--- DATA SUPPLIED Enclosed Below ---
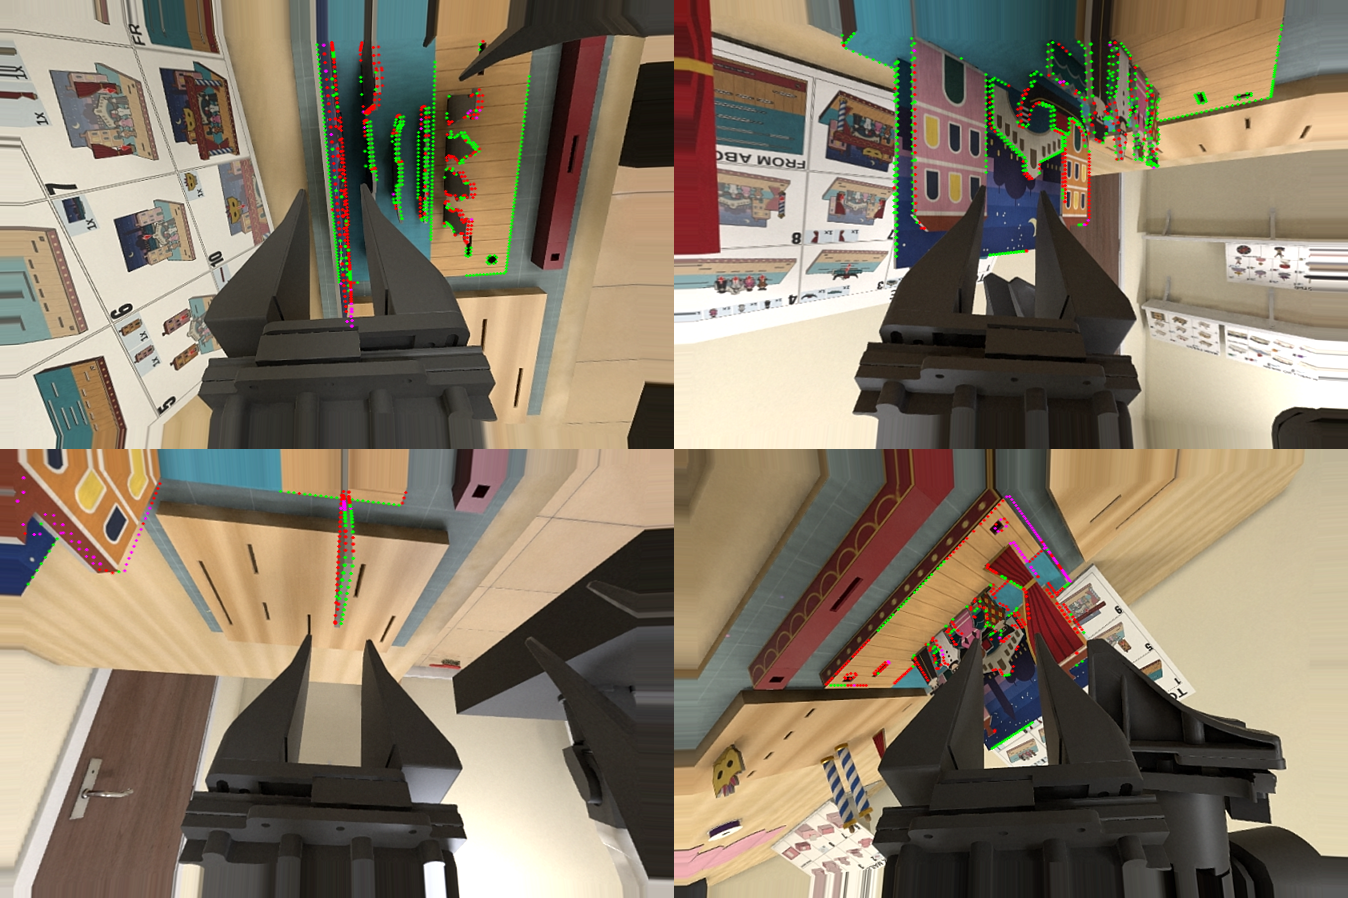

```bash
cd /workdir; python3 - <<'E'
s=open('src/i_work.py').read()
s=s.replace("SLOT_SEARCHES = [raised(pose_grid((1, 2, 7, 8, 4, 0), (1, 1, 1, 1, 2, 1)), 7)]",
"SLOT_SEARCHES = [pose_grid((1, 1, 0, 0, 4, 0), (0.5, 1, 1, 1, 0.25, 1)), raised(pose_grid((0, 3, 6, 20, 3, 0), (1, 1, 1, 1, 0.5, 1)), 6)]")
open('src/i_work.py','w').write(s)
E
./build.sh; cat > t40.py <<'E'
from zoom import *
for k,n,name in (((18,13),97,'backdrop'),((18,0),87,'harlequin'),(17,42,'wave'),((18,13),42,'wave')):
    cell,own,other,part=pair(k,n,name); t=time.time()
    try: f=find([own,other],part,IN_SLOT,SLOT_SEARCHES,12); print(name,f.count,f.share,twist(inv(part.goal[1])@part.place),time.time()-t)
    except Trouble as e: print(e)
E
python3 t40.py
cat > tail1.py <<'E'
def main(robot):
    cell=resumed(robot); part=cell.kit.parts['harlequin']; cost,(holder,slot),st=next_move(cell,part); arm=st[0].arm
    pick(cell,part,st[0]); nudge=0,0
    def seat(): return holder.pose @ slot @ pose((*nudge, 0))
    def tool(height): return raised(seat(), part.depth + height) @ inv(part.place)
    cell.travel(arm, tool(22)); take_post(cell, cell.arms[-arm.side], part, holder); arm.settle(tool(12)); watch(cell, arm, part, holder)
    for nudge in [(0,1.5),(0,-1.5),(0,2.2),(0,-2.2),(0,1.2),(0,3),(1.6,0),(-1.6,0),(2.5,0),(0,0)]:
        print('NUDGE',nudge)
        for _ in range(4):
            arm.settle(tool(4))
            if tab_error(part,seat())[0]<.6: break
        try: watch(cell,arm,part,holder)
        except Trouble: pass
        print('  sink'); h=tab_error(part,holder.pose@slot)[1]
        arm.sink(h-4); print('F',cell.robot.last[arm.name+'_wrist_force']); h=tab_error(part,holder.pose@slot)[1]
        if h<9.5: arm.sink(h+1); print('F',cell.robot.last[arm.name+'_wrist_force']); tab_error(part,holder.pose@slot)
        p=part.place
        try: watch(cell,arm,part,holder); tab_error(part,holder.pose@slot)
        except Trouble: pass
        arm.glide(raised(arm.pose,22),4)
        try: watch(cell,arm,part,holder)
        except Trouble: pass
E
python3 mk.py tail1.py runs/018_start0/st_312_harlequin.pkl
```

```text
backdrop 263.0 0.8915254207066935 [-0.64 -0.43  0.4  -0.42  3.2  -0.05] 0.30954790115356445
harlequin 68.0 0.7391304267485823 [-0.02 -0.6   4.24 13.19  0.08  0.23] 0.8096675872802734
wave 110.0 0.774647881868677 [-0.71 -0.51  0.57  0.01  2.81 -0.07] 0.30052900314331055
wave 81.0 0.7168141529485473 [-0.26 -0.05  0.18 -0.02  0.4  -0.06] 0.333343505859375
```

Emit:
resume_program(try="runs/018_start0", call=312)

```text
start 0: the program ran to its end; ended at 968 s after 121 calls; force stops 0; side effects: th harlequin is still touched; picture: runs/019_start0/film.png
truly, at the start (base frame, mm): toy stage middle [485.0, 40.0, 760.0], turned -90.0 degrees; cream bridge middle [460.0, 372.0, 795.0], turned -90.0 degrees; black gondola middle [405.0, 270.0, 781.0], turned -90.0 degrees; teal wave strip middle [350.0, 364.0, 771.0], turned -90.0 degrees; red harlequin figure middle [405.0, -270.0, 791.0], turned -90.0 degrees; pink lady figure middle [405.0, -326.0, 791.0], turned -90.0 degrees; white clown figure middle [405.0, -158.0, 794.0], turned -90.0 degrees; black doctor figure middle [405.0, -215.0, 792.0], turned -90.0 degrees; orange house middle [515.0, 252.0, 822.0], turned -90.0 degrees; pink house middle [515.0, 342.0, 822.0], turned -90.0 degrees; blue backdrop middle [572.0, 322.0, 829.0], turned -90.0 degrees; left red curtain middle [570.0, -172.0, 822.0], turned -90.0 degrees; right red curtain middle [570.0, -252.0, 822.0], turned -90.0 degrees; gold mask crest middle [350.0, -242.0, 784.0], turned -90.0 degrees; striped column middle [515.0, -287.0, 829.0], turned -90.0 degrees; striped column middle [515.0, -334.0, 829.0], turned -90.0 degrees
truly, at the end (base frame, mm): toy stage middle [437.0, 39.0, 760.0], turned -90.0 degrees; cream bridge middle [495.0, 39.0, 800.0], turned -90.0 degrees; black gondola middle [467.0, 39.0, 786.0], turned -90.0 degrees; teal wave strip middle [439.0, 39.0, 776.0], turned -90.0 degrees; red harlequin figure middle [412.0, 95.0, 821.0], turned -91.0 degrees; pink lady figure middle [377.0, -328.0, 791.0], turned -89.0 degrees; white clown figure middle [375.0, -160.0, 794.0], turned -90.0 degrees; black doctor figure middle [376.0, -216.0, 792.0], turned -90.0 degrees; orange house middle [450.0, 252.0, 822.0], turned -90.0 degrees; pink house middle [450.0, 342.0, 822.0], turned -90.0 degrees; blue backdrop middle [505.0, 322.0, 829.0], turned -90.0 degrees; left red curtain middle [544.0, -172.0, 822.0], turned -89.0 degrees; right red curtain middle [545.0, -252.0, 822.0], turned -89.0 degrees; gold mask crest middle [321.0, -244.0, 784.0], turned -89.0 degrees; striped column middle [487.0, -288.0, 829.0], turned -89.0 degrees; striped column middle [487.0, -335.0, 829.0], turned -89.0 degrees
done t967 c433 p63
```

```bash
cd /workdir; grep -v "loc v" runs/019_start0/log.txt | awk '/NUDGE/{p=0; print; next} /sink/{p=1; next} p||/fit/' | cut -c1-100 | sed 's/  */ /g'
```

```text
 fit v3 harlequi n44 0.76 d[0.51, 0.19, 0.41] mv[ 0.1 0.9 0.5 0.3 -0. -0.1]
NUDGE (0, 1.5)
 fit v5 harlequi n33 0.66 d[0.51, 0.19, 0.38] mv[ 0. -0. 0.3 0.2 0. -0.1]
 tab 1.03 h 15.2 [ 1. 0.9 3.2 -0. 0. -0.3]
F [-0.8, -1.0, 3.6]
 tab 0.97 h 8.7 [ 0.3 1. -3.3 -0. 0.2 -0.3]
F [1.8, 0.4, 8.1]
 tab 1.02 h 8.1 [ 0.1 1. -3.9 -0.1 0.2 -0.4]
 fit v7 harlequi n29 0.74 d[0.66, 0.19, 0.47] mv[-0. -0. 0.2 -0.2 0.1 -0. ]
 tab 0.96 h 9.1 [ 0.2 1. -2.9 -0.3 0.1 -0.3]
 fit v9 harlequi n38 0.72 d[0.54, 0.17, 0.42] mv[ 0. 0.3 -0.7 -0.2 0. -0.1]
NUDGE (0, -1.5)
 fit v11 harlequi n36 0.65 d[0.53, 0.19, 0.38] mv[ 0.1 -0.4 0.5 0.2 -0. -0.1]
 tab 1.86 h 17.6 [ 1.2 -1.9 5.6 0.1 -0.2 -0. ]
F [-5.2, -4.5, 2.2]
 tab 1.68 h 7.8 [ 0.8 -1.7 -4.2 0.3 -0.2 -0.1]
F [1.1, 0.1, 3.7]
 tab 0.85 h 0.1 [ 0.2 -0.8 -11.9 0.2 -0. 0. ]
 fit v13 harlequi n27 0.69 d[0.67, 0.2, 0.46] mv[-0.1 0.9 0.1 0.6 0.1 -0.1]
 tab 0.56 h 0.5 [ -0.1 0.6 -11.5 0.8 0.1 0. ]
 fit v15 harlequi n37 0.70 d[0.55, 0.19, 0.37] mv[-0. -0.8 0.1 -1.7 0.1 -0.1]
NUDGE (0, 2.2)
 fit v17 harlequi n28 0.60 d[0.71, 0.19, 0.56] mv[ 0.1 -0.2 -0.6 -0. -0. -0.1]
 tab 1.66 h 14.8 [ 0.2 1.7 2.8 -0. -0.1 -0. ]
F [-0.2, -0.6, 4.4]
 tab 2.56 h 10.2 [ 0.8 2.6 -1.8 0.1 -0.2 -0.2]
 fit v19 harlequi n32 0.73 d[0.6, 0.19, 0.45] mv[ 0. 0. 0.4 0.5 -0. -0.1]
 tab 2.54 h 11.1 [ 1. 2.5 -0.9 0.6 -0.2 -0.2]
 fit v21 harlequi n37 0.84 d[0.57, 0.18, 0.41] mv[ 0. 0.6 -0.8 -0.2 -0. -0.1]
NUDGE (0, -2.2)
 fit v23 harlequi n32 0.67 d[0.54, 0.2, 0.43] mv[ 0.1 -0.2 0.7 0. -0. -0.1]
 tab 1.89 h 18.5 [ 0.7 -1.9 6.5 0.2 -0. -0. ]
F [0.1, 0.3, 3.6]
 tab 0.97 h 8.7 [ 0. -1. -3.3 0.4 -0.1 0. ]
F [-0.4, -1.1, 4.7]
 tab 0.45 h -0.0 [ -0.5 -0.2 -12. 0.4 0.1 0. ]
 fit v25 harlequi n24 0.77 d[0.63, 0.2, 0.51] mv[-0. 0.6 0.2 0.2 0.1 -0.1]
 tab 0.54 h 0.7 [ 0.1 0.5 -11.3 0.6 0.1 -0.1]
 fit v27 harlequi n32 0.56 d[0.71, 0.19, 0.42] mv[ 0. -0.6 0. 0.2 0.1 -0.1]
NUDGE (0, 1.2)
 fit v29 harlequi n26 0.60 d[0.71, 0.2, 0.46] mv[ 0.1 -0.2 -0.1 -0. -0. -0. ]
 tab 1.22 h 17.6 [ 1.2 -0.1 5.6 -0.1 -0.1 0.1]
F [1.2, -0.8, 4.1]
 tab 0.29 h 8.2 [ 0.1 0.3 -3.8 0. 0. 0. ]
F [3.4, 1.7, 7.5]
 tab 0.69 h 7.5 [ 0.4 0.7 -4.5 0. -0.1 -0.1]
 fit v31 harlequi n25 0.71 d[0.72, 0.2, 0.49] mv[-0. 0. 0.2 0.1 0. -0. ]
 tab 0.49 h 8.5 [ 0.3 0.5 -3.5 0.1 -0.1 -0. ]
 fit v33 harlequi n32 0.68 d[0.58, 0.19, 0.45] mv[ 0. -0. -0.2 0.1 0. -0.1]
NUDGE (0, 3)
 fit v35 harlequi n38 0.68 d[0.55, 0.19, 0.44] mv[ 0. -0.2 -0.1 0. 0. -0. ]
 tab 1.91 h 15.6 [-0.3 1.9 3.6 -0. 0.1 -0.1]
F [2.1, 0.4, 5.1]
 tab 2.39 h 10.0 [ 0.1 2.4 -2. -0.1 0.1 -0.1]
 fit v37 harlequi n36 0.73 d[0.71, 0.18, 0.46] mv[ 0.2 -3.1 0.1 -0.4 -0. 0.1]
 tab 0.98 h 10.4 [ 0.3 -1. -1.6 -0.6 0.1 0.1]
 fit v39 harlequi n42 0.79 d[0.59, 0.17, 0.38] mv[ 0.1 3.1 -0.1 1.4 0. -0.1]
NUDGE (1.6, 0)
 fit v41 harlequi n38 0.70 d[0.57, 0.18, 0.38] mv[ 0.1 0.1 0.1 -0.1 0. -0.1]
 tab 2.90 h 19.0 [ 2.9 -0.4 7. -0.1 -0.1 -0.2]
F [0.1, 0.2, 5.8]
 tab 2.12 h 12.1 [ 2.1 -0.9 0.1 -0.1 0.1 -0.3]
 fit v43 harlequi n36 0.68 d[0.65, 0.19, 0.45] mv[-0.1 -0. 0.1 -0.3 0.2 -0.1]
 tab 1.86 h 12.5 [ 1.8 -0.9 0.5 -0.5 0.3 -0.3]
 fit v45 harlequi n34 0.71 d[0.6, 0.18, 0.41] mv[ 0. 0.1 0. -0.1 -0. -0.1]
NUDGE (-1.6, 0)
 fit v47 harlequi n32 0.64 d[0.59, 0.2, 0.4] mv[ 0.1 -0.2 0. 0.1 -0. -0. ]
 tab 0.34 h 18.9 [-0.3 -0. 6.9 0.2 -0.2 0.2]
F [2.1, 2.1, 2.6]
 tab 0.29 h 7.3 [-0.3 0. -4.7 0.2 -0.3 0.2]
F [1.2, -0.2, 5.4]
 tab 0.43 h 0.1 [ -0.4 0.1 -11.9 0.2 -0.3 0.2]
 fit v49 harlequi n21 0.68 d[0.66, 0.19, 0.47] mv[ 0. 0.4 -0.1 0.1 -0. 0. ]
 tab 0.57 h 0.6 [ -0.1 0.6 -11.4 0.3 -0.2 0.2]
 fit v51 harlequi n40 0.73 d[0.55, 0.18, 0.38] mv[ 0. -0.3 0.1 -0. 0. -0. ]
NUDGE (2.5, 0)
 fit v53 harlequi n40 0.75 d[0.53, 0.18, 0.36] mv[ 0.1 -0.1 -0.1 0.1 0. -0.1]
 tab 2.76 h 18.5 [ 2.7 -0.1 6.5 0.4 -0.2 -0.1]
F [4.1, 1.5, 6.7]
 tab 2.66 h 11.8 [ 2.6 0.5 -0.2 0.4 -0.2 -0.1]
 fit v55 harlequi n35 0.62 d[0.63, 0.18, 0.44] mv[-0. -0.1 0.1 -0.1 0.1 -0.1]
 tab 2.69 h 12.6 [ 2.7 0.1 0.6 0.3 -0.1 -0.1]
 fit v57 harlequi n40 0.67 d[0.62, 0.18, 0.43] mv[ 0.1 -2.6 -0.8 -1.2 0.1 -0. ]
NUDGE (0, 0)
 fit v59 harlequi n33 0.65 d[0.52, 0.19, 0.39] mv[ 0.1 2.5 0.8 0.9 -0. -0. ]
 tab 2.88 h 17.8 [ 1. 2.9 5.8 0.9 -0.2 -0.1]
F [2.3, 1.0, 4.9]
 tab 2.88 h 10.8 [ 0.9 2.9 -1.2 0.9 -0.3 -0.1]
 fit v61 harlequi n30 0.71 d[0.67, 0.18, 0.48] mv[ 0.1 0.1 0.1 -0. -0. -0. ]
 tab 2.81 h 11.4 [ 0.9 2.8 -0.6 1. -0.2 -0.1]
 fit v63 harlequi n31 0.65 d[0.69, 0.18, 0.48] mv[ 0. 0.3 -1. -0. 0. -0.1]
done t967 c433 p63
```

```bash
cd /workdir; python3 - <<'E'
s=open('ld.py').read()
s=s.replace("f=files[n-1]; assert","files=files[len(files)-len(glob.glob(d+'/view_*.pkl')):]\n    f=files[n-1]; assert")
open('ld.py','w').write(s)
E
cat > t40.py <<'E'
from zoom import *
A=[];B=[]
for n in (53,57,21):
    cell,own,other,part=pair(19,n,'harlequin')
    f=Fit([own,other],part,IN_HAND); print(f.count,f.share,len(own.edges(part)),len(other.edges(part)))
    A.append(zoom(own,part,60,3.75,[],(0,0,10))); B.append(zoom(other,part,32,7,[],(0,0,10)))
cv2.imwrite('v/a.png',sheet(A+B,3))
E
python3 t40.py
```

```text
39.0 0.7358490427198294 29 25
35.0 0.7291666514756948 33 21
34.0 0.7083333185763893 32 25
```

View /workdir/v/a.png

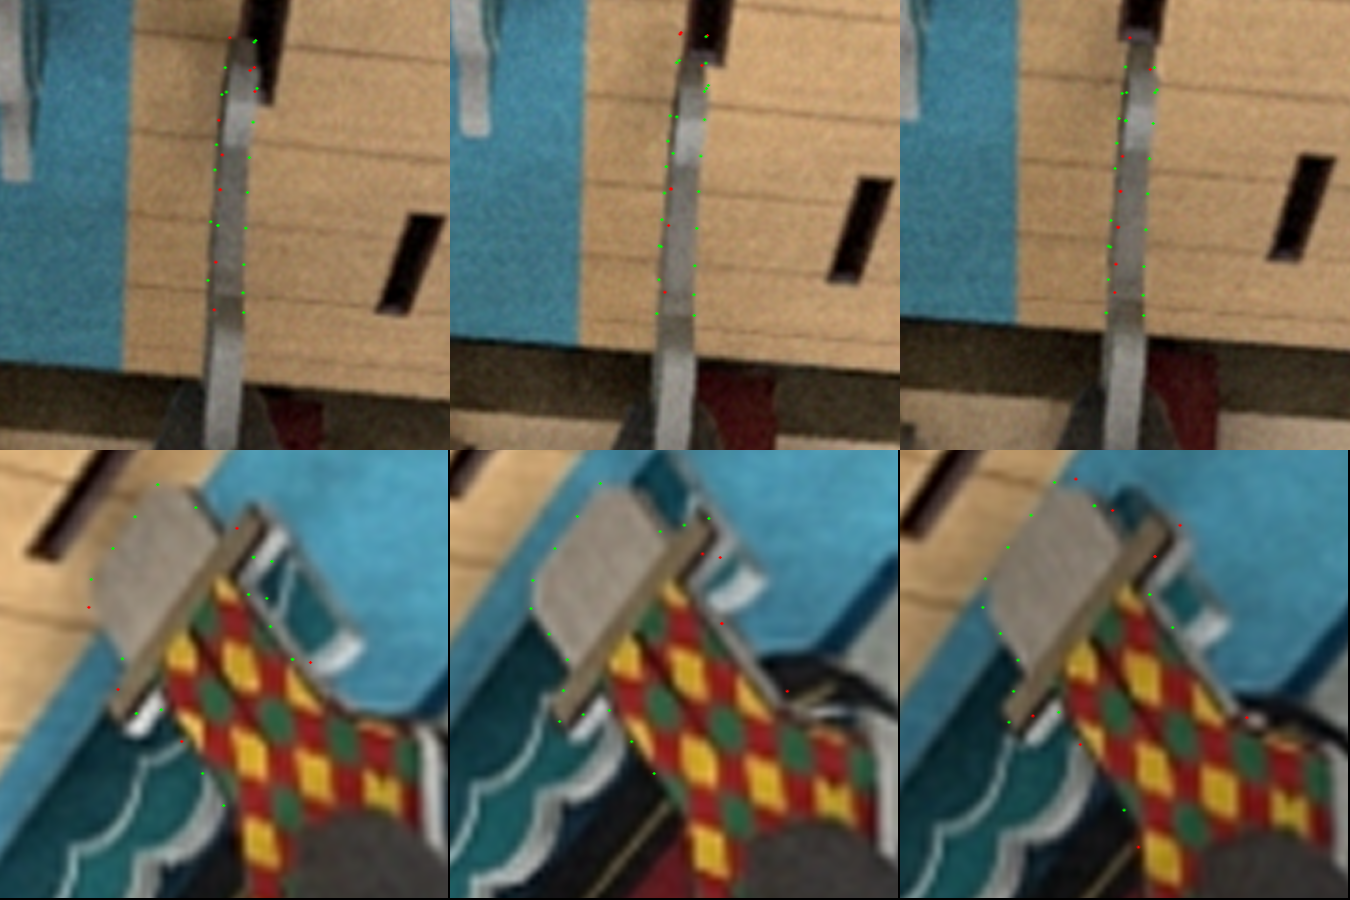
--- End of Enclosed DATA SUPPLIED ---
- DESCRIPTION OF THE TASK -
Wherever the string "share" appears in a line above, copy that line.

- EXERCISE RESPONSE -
    try: f=find([own,other],part,IN_SLOT,SLOT_SEARCHES,12); print(name,f.count,f.share,twist(inv(part.goal[1])@part.place),time.time()-t)
    f=Fit([own,other],part,IN_HAND); print(f.count,f.share,len(own.edges(part)),len(other.edges(part)))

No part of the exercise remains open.